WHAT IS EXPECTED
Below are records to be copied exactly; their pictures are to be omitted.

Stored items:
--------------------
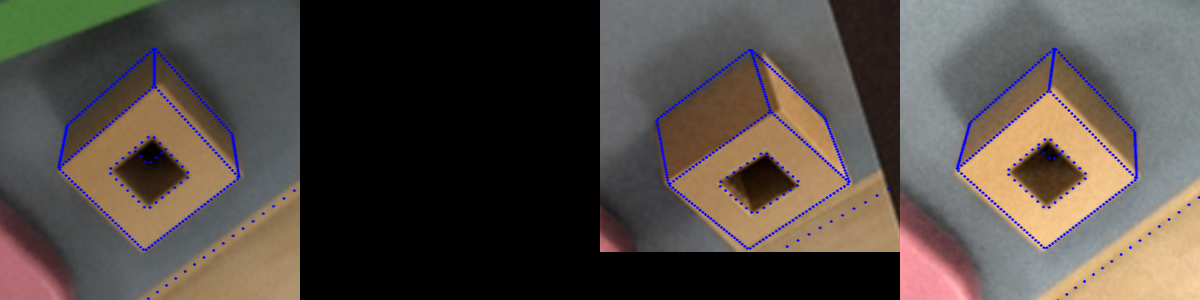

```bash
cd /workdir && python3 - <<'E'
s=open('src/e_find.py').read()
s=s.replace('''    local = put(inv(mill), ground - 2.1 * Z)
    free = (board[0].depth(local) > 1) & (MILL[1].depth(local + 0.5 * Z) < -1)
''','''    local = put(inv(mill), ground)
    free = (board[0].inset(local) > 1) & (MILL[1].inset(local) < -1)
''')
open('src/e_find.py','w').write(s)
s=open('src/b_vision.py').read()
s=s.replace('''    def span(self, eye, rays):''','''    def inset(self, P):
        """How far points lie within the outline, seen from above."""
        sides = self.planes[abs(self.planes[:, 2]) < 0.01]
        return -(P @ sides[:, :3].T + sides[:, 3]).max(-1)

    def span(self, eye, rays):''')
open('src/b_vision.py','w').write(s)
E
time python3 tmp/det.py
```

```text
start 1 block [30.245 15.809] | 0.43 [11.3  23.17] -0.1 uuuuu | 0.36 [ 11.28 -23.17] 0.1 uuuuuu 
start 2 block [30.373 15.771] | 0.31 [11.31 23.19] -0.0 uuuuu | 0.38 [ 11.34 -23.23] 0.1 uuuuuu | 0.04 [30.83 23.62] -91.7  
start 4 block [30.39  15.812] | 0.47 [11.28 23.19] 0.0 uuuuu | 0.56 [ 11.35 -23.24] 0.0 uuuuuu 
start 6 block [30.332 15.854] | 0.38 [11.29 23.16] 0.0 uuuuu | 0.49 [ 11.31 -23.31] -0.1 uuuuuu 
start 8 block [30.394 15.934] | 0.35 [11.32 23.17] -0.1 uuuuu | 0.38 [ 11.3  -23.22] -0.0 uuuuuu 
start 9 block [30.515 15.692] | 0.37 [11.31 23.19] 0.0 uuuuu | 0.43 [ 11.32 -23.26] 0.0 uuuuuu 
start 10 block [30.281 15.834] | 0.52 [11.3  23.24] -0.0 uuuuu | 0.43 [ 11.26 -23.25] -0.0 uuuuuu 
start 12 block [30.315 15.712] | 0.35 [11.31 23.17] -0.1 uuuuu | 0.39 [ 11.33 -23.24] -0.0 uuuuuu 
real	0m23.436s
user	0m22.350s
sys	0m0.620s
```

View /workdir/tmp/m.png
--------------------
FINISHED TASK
```bash
cd /workdir && python3 - <<'E'
s=open('src/e_find.py').read()
s=s.replace('''    local = put(inv(mill), ground - 2.1 * Z)
    free = (board[0].depth(local) > 1) & (MILL[1].depth(local + 0.5 * Z) < -1)
''','''    local = put(inv(mill), ground)
    free = (board[0].inset(local) > 1) & (MILL[1].inset(local) < -1)
''')
open('src/e_find.py','w').write(s)
s=open('src/b_vision.py').read()
s=s.replace('''    def span(self, eye, rays):''','''    def inset(self, P):
        """How far points lie within the outline, seen from above."""
        sides = self.planes[abs(self.planes[:, 2]) < 0.01]
        return -(P @ sides[:, :3].T + sides[:, 3]).max(-1)

    def span(self, eye, rays):''')
open('src/b_vision.py','w').write(s)
E
time python3 tmp/det.py
```

```text
start 1 block [30.245 15.809] | 0.43 [11.3  23.17] -0.1 uuuuu | 0.36 [ 11.28 -23.17] 0.1 uuuuuu 
start 2 block [30.373 15.771] | 0.31 [11.31 23.19] -0.0 uuuuu | 0.38 [ 11.34 -23.23] 0.1 uuuuuu | 0.04 [30.83 23.62] -91.7  
start 4 block [30.39  15.812] | 0.47 [11.28 23.19] 0.0 uuuuu | 0.56 [ 11.35 -23.24] 0.0 uuuuuu 
start 6 block [30.332 15.854] | 0.38 [11.29 23.16] 0.0 uuuuu | 0.49 [ 11.31 -23.31] -0.1 uuuuuu 
start 8 block [30.394 15.934] | 0.35 [11.32 23.17] -0.1 uuuuu | 0.38 [ 11.3  -23.22] -0.0 uuuuuu 
start 9 block [30.515 15.692] | 0.37 [11.31 23.19] 0.0 uuuuu | 0.43 [ 11.32 -23.26] 0.0 uuuuuu 
start 10 block [30.281 15.834] | 0.52 [11.3  23.24] -0.0 uuuuu | 0.43 [ 11.26 -23.25] -0.0 uuuuuu 
start 12 block [30.315 15.712] | 0.35 [11.31 23.17] -0.1 uuuuu | 0.39 [ 11.33 -23.24] -0.0 uuuuuu 
real	0m23.436s
user	0m22.350s
sys	0m0.620s
```

View /workdir/tmp/m.png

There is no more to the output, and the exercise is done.